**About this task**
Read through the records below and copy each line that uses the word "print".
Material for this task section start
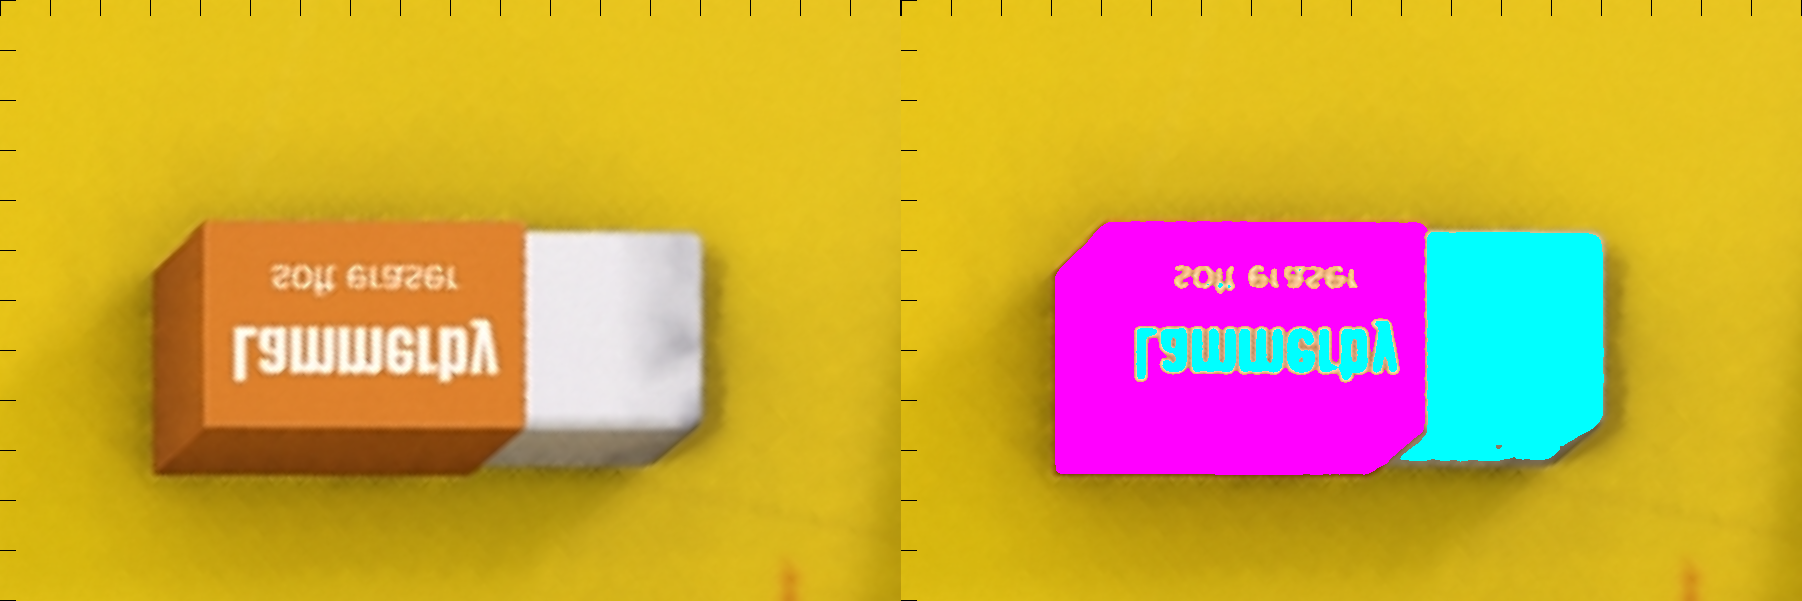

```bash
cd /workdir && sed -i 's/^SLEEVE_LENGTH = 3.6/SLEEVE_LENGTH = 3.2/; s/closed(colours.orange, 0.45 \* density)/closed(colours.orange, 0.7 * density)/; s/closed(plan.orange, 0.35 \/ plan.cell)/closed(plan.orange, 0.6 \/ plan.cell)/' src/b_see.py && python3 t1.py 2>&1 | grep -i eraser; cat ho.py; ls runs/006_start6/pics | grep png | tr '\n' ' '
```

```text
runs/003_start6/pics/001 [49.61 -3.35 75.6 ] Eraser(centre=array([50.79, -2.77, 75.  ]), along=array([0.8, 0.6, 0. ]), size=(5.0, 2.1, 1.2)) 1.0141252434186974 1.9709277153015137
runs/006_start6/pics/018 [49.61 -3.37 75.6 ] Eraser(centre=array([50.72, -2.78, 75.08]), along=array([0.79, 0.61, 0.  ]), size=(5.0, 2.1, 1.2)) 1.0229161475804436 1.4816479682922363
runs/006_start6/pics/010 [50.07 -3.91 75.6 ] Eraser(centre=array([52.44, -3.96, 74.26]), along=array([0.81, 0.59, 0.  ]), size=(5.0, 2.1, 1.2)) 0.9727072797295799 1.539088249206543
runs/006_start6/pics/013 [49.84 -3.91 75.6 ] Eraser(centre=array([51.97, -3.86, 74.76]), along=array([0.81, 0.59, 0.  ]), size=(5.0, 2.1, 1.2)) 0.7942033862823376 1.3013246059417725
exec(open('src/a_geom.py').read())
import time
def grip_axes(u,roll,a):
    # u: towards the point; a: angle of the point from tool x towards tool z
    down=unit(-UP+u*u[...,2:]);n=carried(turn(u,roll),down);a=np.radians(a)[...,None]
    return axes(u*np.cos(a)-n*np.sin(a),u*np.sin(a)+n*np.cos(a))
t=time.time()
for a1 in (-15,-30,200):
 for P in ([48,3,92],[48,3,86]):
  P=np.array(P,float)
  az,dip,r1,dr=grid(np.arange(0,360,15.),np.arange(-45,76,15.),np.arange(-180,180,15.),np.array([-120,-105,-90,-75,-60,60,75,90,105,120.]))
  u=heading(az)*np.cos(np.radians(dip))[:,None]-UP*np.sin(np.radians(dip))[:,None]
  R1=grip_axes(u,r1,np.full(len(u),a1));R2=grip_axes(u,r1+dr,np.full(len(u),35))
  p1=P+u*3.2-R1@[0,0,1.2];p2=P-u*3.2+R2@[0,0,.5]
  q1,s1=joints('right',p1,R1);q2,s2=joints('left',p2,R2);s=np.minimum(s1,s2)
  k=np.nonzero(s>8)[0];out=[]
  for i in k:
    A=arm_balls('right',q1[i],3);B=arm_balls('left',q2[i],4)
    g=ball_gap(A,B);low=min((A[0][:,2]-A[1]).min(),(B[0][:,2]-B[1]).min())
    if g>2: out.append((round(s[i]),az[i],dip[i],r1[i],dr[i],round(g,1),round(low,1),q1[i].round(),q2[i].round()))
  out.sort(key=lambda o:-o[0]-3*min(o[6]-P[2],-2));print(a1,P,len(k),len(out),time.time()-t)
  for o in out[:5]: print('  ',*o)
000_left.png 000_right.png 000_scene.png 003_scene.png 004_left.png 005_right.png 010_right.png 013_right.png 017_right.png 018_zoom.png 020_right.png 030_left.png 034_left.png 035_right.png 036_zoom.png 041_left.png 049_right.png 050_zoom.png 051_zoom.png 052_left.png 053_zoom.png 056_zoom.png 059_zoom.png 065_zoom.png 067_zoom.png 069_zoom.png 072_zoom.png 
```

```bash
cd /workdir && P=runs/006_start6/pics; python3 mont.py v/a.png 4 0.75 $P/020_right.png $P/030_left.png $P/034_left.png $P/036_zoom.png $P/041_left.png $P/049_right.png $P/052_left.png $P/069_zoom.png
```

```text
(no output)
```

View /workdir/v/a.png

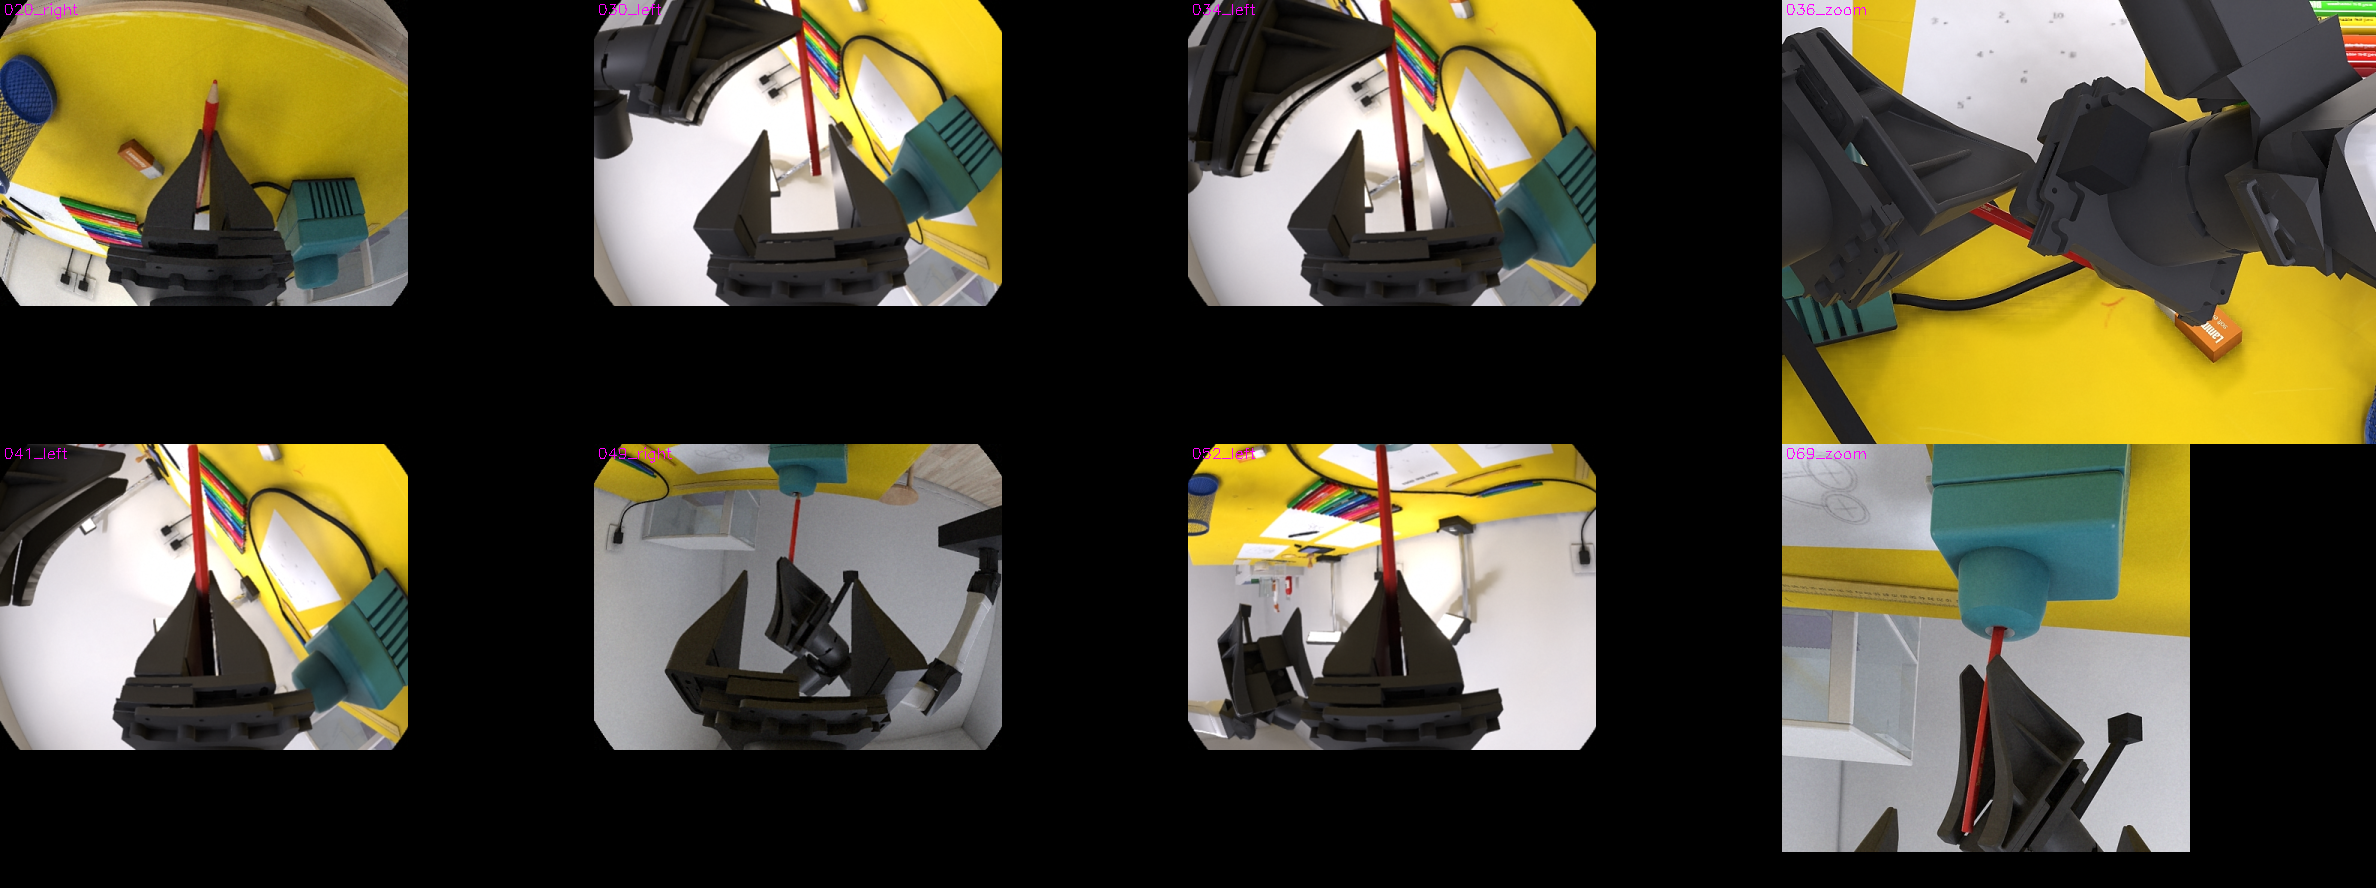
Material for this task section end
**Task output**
  out.sort(key=lambda o:-o[0]-3*min(o[6]-P[2],-2));print(a1,P,len(k),len(out),time.time()-t)
  for o in out[:5]: print('  ',*o)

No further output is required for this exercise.